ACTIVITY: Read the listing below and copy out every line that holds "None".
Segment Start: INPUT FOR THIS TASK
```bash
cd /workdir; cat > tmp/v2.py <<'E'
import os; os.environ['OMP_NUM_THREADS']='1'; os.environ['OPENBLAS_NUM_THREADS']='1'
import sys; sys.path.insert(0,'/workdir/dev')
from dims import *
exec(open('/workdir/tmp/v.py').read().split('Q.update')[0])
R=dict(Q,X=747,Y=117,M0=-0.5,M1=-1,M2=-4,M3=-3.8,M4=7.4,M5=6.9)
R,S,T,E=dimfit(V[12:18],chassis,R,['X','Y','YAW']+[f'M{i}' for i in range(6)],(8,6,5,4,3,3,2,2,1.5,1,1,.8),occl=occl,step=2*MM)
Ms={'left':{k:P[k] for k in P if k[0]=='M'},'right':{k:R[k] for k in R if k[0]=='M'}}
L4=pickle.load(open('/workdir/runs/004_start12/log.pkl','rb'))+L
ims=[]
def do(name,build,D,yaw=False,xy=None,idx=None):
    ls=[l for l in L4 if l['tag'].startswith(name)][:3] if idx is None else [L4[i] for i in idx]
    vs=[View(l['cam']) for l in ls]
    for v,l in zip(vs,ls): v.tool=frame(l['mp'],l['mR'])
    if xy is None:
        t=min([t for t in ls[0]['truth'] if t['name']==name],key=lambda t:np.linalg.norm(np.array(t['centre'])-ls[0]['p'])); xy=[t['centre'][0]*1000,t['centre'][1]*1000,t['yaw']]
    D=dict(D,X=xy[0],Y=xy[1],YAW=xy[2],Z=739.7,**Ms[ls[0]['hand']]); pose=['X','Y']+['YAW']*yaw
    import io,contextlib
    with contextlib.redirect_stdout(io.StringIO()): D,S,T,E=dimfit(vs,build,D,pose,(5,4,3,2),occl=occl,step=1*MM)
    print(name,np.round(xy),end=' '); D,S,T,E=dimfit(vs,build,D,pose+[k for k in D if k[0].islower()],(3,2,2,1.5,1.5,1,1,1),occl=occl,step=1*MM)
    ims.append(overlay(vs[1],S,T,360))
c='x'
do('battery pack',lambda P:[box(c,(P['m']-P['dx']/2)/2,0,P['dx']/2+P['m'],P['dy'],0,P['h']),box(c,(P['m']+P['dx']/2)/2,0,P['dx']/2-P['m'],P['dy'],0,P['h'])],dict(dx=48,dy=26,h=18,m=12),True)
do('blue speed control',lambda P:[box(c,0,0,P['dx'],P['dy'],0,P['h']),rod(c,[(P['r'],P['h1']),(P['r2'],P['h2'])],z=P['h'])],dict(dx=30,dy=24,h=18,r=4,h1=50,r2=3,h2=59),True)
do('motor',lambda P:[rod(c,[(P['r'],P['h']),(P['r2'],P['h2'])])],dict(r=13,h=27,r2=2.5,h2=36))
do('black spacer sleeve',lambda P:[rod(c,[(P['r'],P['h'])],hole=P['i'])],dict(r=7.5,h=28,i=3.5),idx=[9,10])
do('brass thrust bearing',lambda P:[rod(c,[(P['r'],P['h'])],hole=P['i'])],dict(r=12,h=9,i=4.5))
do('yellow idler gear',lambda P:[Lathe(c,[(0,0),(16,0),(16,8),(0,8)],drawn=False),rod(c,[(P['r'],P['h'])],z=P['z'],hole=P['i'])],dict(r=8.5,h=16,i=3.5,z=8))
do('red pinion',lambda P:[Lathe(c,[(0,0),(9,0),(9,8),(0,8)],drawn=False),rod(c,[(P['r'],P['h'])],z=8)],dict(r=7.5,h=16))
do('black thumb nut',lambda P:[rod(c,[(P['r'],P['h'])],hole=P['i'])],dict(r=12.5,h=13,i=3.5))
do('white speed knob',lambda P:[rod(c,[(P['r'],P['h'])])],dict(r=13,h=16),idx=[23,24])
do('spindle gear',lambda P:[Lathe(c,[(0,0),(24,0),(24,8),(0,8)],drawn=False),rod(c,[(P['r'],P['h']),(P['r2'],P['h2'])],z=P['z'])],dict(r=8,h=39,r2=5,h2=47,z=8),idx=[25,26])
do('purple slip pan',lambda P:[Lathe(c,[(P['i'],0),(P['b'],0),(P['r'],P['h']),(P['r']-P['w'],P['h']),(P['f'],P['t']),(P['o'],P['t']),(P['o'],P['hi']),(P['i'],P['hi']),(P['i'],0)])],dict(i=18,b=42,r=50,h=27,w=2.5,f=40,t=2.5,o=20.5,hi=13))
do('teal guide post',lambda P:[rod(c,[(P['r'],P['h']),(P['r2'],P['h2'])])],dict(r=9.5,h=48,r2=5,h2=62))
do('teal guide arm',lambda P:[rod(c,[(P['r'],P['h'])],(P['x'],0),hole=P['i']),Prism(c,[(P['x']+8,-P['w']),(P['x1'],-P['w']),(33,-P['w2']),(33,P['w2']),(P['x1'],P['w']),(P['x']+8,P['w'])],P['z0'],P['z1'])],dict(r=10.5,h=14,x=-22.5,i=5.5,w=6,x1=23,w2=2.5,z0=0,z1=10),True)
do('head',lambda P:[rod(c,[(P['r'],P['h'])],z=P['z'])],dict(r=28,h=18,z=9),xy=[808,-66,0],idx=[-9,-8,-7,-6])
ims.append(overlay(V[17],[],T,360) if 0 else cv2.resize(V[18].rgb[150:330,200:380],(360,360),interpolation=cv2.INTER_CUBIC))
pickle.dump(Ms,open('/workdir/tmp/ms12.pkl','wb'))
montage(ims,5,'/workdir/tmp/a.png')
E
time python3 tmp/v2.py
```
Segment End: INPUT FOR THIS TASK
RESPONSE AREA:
def do(name,build,D,yaw=False,xy=None,idx=None):
    ls=[l for l in L4 if l['tag'].startswith(name)][:3] if idx is None else [L4[i] for i in idx]
    if xy is None:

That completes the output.